Personal information
- Full name: Seyed Mohammad Reza Hosseini
- Date of birth: 15 September 1989 (age 35)
- Place of birth: Nurabad, Fars, Fars province, Iran
- Height: 1.83 m (6 ft 0 in)
- Position(s): Right winger

Team information
- Current team: Nassaji
- Number: 76

Senior career*
- Years: Team / Apps / (Gls)
- 2012–2015: Fajr Sepasi / 51 / (8)
- 2015–2019: Zob Ahan / 98 / (12)
- 2019–2023: Sepahan / 89 / (11)
- 2023: → Gol Gohar (loan) / 14 / (2)
- 2024–: Nassaji / 29 / (0)

= Mohammad Reza Hosseini =

Iranian footballer (born 1989)

Seyed Mohammad Reza Hosseini (سید محمد رضا حسینی; born 15 September 1989) is an Iranian footballer who plays for Nassaji in the Persian Gulf Pro League

==Club career==

===Fajr Sepasi===
He started his career Shahrdari Noorabad Mamasani F.C.. In January 2012, after scoring in friendly match between Shahrdari Noorabad Mamasani F.C. & Fajr Sepasi, Mahmoud Yavari, the boss of Fajr Sepasi, approved him.

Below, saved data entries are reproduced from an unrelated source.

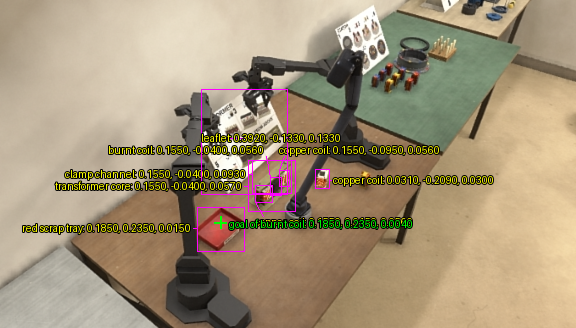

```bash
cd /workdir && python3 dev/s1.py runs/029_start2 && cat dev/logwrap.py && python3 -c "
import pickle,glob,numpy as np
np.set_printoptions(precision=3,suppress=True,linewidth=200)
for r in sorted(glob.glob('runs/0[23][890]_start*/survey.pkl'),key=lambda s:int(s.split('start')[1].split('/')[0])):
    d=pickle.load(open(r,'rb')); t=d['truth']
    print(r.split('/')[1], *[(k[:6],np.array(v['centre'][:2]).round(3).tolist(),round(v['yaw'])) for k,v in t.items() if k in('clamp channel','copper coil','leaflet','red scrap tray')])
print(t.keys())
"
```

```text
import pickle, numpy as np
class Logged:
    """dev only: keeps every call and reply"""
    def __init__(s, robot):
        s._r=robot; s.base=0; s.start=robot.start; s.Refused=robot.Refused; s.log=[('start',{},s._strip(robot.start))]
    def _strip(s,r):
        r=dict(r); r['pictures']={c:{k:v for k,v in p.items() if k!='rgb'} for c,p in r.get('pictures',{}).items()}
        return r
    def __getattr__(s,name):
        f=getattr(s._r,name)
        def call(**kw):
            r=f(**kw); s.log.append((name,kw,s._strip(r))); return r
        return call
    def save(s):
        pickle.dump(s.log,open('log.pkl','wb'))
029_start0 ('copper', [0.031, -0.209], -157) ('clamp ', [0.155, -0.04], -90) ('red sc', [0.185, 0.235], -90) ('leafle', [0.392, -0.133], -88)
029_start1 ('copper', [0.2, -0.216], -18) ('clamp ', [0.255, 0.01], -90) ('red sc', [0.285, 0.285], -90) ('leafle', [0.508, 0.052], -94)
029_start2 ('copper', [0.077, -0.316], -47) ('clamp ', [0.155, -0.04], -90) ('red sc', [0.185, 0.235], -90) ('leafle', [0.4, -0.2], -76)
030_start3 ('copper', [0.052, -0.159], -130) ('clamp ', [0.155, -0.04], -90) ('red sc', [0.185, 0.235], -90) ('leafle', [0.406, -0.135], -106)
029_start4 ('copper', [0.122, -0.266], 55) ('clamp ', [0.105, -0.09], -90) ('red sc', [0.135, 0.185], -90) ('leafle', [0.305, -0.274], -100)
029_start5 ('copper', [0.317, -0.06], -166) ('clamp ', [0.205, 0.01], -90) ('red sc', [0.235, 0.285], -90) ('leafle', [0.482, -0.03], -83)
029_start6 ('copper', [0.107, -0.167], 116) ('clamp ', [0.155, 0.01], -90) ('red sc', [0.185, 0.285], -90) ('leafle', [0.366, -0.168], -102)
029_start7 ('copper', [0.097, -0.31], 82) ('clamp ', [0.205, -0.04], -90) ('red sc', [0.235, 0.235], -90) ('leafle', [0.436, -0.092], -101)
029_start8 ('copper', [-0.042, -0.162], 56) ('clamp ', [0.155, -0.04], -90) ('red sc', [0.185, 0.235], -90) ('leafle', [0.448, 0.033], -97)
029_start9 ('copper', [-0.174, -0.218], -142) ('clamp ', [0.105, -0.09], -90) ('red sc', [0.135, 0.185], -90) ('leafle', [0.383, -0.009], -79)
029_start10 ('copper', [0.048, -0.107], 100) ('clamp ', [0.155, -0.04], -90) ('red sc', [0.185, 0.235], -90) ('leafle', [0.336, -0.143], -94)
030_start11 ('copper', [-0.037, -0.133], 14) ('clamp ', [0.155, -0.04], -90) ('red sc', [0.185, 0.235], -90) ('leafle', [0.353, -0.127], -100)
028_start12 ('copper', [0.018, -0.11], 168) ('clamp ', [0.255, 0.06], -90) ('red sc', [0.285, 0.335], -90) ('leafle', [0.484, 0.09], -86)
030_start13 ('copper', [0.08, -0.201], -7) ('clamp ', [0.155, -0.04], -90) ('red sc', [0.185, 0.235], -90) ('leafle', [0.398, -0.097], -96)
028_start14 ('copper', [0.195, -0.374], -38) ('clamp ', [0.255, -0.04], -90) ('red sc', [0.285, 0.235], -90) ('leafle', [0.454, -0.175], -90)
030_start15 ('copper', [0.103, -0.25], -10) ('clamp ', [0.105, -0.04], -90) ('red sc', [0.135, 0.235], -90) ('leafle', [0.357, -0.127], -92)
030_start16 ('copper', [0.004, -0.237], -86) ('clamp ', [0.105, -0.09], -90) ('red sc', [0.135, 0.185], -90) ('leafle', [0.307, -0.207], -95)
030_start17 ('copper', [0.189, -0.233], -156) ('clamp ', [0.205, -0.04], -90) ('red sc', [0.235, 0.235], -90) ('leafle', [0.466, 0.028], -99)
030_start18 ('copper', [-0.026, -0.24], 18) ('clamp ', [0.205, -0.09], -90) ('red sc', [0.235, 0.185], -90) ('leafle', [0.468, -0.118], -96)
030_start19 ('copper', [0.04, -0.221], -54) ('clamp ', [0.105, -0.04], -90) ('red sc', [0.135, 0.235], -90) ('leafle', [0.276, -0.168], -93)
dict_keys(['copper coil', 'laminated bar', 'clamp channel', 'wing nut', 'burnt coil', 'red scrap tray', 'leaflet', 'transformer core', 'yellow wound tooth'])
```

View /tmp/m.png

After few days he joined Fajr Sepasi.

===Zob Ahan===
On 5 July 2015 he joined Zob Ahan with a three seasons contract which keep him until end of 2017–18 season with Isfahani side.
Hosseini was named as the best player from Zob Ahan in the Navad site with a score of 2.77 in the 2017–18 season.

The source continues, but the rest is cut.